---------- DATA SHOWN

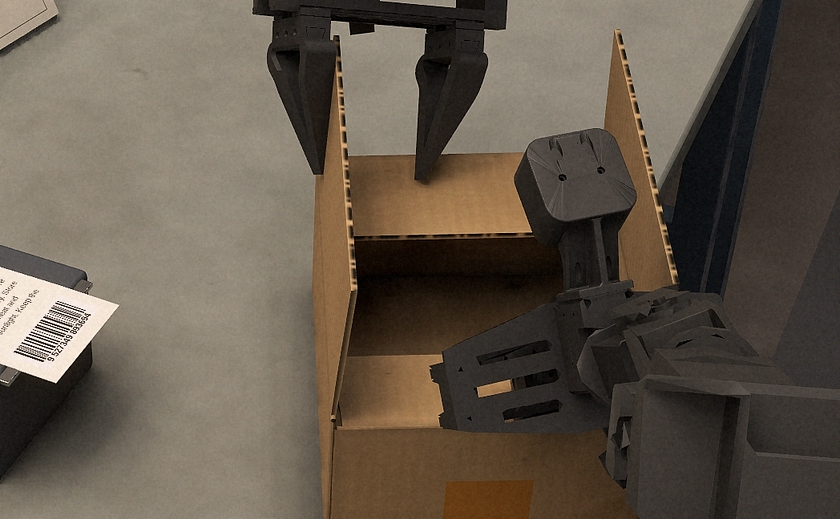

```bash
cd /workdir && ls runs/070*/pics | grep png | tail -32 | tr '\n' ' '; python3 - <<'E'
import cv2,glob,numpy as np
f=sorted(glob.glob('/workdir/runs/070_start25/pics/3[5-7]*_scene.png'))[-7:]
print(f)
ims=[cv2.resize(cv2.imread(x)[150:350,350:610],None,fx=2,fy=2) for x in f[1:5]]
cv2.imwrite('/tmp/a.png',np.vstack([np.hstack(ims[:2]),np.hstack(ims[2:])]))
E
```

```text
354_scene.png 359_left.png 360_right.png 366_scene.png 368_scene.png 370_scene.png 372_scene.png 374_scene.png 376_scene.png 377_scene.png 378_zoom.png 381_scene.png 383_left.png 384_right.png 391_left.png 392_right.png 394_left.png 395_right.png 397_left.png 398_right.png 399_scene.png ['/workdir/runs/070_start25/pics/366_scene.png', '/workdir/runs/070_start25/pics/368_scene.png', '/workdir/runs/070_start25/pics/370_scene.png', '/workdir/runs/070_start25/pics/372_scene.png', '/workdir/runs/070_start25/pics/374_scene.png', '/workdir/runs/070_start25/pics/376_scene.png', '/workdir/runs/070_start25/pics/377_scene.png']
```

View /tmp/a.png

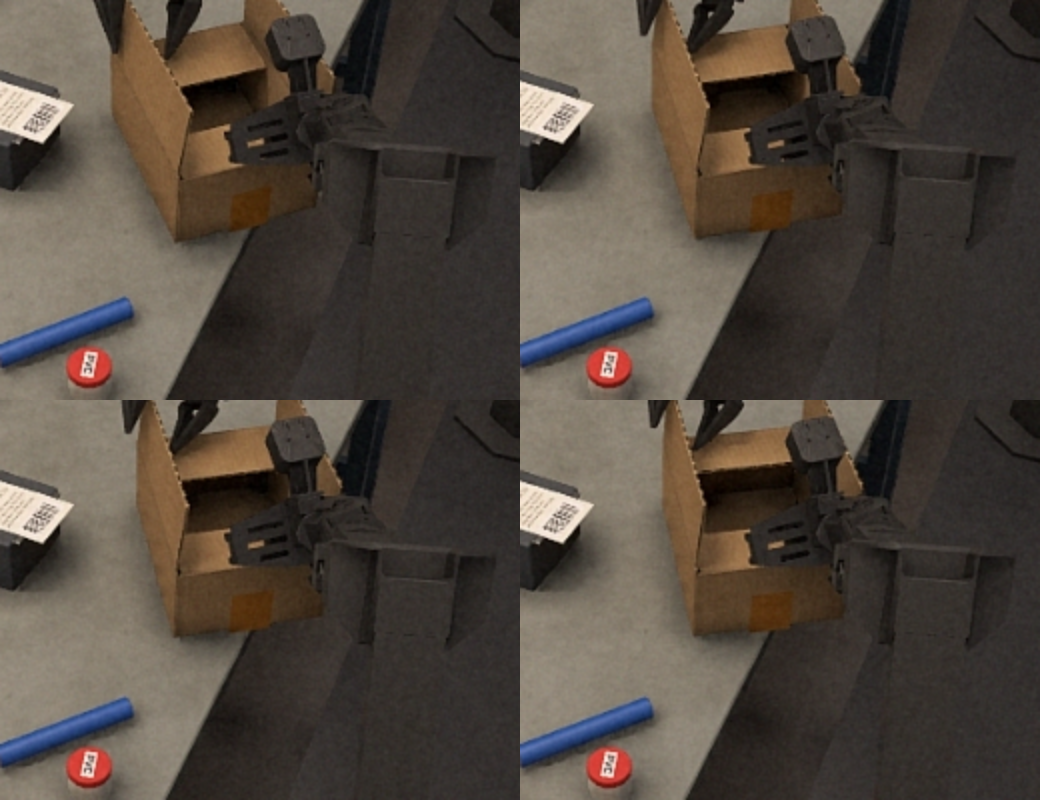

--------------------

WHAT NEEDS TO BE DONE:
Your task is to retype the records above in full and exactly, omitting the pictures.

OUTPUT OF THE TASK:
```bash
cd /workdir && ls runs/070*/pics | grep png | tail -32 | tr '\n' ' '; python3 - <<'E'
import cv2,glob,numpy as np
f=sorted(glob.glob('/workdir/runs/070_start25/pics/3[5-7]*_scene.png'))[-7:]
print(f)
ims=[cv2.resize(cv2.imread(x)[150:350,350:610],None,fx=2,fy=2) for x in f[1:5]]
cv2.imwrite('/tmp/a.png',np.vstack([np.hstack(ims[:2]),np.hstack(ims[2:])]))
E
```

```text
354_scene.png 359_left.png 360_right.png 366_scene.png 368_scene.png 370_scene.png 372_scene.png 374_scene.png 376_scene.png 377_scene.png 378_zoom.png 381_scene.png 383_left.png 384_right.png 391_left.png 392_right.png 394_left.png 395_right.png 397_left.png 398_right.png 399_scene.png ['/workdir/runs/070_start25/pics/366_scene.png', '/workdir/runs/070_start25/pics/368_scene.png', '/workdir/runs/070_start25/pics/370_scene.png', '/workdir/runs/070_start25/pics/372_scene.png', '/workdir/runs/070_start25/pics/374_scene.png', '/workdir/runs/070_start25/pics/376_scene.png', '/workdir/runs/070_start25/pics/377_scene.png']
```

View /tmp/a.png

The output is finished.